PostHeaderIcon Polaris: A Cepheid Variable

Polaris, the North Star, the 49th-brightest star in the sky, is a Cepheid variable star. Cepheid variables proved that galaxies are huge and far away instead of small and close by.

Why Stars Are Big:

A star stays star-sized the same way a balloon stays balloon-sized: competing forces. In the case of a Helium balloon the Helium is pushing out, trying to escape from the balloon. If it weren’t for the air around the balloon, it would explode – allowing the Helium to escape. The air (the atmosphere) is pushing back on the balloon, trying to flatten it.

In the case of a star, the energy from the fusion reaction at the core of the star is pushing out, keeping the star big, and gravity is pushing in, trying to collapse the star into a neutron star or black hole. As long as the fusion keeps going, the star stays “inflated.”

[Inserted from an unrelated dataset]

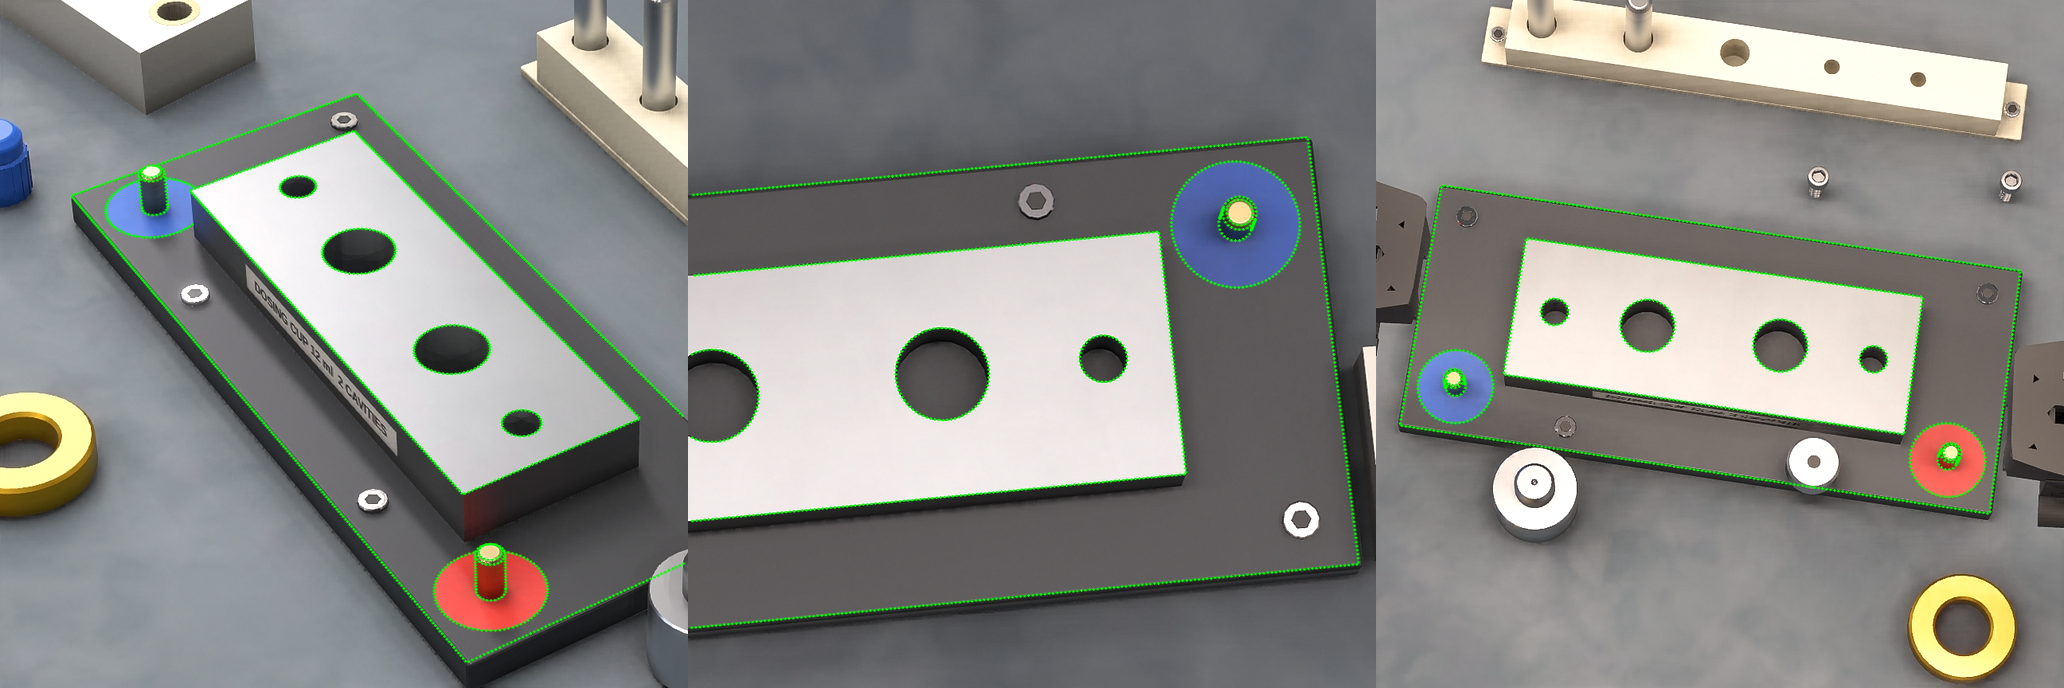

Unfortunately, Cepheids have finished fusing all of their Hydrogen into Helium. The next step is to fuse Helium into Carbon, Nitrogen, and Oxygen – but that reaction is hotter and takes more energy to start – energy the star doesn’t have. Since there’s no longer fusion happening in the star, gravity begins to win. The star starts to collapse: squishing all the atoms in the star closer together.

But wait! Squishing releases heat and energy! Suddenly, the star has enough energy to fuse some Helium into other elements. Fusion begins. The energy from fusion pushes out on the star, and the star expands again – losing energy and heat. Sadly, there is no longer enough energy to keep fusing Helium so fusion stops. The star begins to collapse again – releasing heat, energy, and fusion! This pushes out – heat is lost – fusion stops – the star squishes – heat is gained – fusion starts – the star expands … etc, etc, etc.

What Does This Have to Do with Galaxies?

In Cepheids, the speed of the pulsing is related directly to how bright the star is (a period-luminosity relationship). So, if you know how fast a star is pulsing, you know how bright the star really is (not how bright it looks in the sky). Then, by measuring how bright the star looks you can figure out how far away it must be. It’s like a flashlight: if you hold the flashlight and shine it in your face it’s very bright; but if you have a friend hold the flashlight at the other end of a football field and shine the flashlight in your face, you can look right at it: it looks dim.

In 1912, Henrietta Leavitt measured a bunch of Cepheids in the Small Magellanic Cloud and realized that they were too far away to be within our galaxy. Astronomers realized this meant that some things they thought were small might be large and very far away: galaxies.

There are some problems with measuring the distance to galaxies this way, but it got us started.